In the improbable event disbursements are made from the guaranty fund in the instant case, they will be repaid from assessments on real estate in the LID or in the final analysis from foreclosure of liens upon the specially benefited real estate. Accord: Hansen v. City of Havre, 112 Mont. 207, 114 P.2d 1053, 135 A.L.R. 1278 (1941). Thus, the fund's ultimate liability is remote and contingent.
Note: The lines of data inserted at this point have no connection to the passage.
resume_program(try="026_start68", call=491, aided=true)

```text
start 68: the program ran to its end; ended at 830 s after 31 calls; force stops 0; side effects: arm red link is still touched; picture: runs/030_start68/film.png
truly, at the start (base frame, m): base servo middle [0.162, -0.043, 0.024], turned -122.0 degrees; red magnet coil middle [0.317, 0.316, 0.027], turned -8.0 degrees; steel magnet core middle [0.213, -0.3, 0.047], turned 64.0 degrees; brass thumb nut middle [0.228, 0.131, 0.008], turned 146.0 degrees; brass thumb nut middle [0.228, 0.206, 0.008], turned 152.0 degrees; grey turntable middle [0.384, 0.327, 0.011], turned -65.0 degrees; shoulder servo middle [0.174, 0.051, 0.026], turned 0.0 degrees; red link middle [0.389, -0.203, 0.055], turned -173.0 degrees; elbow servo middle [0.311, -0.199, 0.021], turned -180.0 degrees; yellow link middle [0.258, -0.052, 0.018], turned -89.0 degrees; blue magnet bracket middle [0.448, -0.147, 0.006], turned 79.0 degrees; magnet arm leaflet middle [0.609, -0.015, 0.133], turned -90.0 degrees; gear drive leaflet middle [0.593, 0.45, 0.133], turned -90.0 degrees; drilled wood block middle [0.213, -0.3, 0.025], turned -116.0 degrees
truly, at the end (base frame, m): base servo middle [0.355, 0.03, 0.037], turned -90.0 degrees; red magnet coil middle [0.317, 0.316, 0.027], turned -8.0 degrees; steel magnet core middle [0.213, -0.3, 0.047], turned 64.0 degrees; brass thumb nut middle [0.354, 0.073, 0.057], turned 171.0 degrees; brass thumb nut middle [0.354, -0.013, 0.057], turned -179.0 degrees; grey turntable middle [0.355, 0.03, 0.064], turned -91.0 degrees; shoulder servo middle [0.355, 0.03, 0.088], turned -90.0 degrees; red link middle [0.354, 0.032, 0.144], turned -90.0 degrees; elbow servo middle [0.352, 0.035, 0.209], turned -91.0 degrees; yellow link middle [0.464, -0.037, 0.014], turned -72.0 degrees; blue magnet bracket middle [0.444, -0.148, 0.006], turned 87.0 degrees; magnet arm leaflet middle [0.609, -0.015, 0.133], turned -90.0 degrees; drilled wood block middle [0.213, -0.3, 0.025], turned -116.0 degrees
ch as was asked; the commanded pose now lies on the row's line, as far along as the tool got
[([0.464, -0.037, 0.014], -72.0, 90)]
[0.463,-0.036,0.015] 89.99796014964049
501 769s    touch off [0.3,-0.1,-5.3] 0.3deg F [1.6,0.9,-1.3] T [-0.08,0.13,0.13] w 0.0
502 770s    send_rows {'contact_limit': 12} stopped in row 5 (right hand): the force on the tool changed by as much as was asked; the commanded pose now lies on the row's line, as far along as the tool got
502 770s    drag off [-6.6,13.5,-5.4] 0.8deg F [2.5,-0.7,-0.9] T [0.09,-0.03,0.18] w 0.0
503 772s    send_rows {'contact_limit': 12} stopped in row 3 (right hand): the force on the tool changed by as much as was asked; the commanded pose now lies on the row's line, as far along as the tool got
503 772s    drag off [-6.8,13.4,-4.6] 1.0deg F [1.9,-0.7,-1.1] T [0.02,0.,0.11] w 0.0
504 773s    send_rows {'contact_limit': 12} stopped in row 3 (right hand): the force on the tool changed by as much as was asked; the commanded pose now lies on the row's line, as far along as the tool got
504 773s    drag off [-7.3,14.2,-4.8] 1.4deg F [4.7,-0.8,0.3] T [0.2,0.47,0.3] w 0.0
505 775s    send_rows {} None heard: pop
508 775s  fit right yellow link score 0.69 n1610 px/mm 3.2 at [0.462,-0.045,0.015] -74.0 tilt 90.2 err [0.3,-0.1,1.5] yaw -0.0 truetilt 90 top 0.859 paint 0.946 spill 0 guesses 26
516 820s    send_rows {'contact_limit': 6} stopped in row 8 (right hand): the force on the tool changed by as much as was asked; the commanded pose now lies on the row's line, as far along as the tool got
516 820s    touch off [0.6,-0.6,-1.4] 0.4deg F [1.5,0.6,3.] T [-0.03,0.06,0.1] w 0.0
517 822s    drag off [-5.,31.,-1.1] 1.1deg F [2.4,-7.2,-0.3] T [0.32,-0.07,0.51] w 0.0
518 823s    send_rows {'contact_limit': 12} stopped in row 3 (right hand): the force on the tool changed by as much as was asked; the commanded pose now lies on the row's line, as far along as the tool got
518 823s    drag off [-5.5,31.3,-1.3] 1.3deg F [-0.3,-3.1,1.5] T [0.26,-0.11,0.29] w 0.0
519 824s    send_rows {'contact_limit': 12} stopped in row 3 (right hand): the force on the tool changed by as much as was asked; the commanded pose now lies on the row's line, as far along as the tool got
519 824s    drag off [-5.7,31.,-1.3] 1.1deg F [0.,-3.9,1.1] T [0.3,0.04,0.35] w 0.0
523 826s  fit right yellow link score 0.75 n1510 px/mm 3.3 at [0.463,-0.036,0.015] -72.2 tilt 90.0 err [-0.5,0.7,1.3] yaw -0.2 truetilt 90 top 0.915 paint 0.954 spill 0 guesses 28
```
We noted the remote and contingent nature of such liability in Comfort v. Tacoma, 142 Wash. 249, 252 Pac. 929 (1927), when this court was asked to decide whether the guaranty fund increased the debt of the city beyond its constitutional debt limit. Holding the guaranty fund to be a contingent liability and, therefore, not a debt, we said:

*480 Specific provision is made by § 5 of the act that no holder of any bond shall have any claim whatsoever by reason of said bond against the city, except the right to payment from the special assessments collected and the guaranty fund. The question then naturally arises; has the city unconditionally bound itself to pay all these unpaid bonds to the extent of at least five per cent of the total amount outstanding? It is apparent, of course, that the city has made no such promise. Its promise is to pay into the guaranty fund sufficient to make it equal to five per cent of the outstanding bonds, provided the local assessment funds prove insufficient. To state the matter more simply, the city agrees that if the property-holders, whose property has been assessed for the improvement, fail to pay in the regular assessments to cover the bonds when due, then the city will make payment for them to a certain extent by accepting the bonds from the holders and levying a tax for the money to pay the same. This will readily be seen to be only a contingent liability as far as the city is concerned, and in no sense a debt proper.
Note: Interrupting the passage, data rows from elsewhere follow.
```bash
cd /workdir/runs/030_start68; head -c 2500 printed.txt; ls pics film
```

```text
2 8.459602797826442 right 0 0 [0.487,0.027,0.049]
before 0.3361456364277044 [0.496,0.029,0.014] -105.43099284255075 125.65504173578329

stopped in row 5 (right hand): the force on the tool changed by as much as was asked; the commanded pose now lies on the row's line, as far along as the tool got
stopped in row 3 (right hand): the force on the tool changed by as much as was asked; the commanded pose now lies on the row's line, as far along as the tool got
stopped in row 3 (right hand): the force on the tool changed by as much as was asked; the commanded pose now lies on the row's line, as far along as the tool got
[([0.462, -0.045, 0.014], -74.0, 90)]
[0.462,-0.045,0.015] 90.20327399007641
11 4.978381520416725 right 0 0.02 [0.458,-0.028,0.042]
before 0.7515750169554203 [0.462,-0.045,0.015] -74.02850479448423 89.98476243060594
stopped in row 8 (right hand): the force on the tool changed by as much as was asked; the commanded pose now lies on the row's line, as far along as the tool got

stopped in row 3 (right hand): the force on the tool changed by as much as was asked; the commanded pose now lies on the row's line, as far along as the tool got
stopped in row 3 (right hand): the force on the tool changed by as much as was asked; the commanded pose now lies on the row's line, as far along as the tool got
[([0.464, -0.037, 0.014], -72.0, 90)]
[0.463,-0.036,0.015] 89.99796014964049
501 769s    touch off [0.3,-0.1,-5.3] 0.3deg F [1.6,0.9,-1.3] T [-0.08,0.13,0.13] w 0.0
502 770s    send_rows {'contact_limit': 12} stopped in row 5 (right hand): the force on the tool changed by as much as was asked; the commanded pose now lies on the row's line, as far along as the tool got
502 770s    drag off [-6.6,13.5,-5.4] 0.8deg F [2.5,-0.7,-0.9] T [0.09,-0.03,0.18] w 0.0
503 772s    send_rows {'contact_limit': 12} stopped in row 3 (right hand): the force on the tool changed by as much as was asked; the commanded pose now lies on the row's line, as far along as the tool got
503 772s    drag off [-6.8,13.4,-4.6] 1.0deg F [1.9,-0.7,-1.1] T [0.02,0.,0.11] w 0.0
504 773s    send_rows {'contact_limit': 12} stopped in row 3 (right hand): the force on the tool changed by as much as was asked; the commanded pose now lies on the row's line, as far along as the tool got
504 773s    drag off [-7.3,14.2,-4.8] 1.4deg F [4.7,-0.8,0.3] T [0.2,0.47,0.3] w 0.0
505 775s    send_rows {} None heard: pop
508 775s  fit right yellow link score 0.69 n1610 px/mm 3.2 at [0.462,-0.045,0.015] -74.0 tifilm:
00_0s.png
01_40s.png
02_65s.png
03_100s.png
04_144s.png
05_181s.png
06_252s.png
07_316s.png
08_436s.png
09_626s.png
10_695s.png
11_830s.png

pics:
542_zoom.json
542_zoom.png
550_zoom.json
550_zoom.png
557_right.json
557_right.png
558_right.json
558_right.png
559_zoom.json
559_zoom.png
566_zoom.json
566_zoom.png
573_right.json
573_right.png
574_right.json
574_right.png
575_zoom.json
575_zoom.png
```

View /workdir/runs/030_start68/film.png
Analogous reasoning supported our decision in State ex rel. Toll Bridge Authority v. Yelle, 61 Wn.2d 28, 45, 377 P.2d 466 (1962), sustaining a one million dollar guaranty fund of toll bridge bonds through a reserve account. We said there that creation of that guaranty fund did not constitute a diversion of license fees and excise taxes derived from the sale of motor fuels to other than highway purposes in violation of Const. art. 2, § 40 (amendment 18).
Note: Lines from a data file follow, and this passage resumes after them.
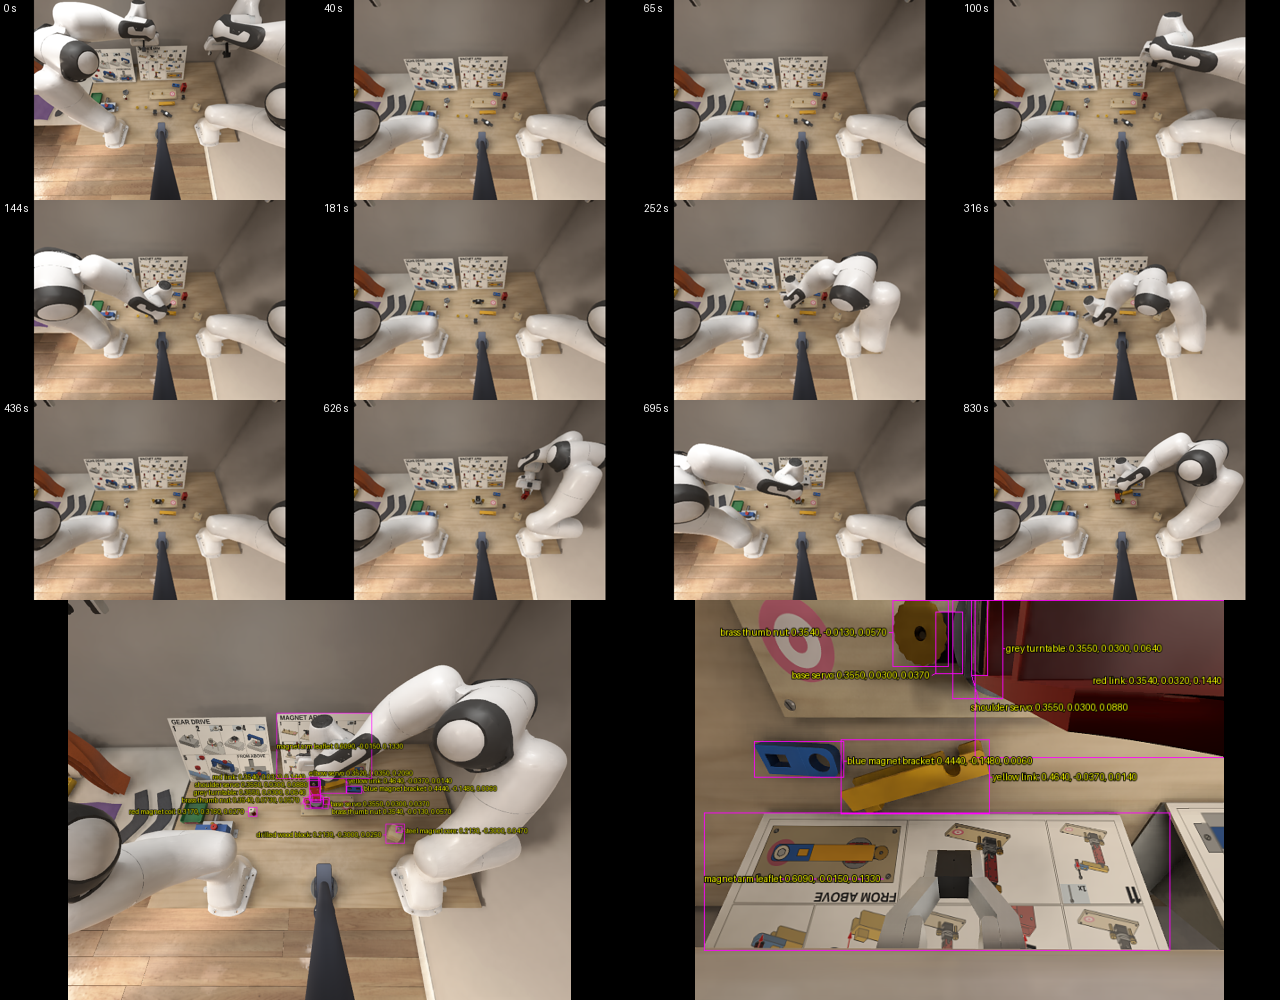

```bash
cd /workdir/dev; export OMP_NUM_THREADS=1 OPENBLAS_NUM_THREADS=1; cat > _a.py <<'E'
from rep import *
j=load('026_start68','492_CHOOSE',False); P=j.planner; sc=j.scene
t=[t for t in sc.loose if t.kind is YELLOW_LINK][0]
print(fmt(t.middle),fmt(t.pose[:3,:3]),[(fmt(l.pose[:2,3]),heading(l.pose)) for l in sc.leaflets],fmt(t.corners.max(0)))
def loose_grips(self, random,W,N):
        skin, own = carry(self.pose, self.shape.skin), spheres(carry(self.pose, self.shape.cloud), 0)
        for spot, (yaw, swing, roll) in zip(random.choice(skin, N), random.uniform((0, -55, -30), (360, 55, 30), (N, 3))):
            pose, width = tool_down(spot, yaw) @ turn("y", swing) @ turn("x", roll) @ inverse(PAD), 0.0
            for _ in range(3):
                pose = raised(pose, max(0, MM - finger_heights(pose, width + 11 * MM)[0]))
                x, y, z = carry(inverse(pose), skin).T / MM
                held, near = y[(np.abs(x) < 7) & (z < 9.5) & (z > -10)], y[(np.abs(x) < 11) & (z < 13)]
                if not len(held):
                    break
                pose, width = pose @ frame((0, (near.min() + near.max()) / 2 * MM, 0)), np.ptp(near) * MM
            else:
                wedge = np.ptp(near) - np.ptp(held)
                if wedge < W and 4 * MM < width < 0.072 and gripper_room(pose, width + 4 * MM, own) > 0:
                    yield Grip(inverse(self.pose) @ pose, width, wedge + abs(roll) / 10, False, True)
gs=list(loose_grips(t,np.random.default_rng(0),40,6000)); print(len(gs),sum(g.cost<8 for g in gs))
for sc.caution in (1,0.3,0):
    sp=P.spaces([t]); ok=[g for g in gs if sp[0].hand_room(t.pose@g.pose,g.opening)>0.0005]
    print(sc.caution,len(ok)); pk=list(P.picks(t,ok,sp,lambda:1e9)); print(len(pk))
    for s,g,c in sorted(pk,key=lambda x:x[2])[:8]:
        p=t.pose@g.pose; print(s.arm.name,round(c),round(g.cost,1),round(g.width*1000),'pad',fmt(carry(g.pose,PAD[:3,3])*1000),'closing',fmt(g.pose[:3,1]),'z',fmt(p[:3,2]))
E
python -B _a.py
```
In summary, although ad valorem taxes upon property within the city go into the city's general fund and pass therefrom into the LID guaranty fund, these general tax moneys are not expended unconstitutionally for the benefit of persons and property outside the corporate limits of the city because (1) the guaranty fund's liability is contingent and indirect, and (2) the city will own the extended water system. The city's general fund, via the guaranty fund, thus secures payment for the city's own water system.

Only in the event that (1) the LID assessments on real property within the LID fail to yield sufficient funds to pay for the project, and (2) foreclosure of the assessment liens fails to realize an amount of money equal to the assessment, *481 and (3) exercise of subrogation fails to realize amounts disbursed from the guaranty fund, does the LID guaranty fund ultimately respond with any money from the city's general fund. The law would not describe so unlikely and contingent a use of the general fund as employment of taxation lacking uniformity.

[3] Correlated to the question of uniformity in taxation is the matter of expending general funds in aid of private persons. Const. art. 8, § 7, prohibits the city from loaning money or credit in aid of any private person, association, corporation or company. Both the contingent nature of the fund's liability and the fact that the city becomes owner of the water system extension, we think, removes the fund from Const. art. 8, § 7. Comfort v. Tacoma, supra.

On its completion outside the corporate limits of Tacoma, the extended water system, as we have noted, becomes the property of the city and not the property of owners of lands specially benefited by it. Neither the $5,495 to be spent by the city water division for installing 12-inch or oversize mains instead of the usual 8-inch mains nor establishment of the guaranty fund therefore constitutes an expenditure of public funds for private benefit, but rather use of general funds to construct, improve and extend a publicly-owned and operated municipal facility. Because the guaranty fund assures the city's credit and not that of the householders whose properties carry the assessment liens, it is neither a loan nor a gift of public money to private individuals within the constitutional prohibition of Const. art. 8, § 7.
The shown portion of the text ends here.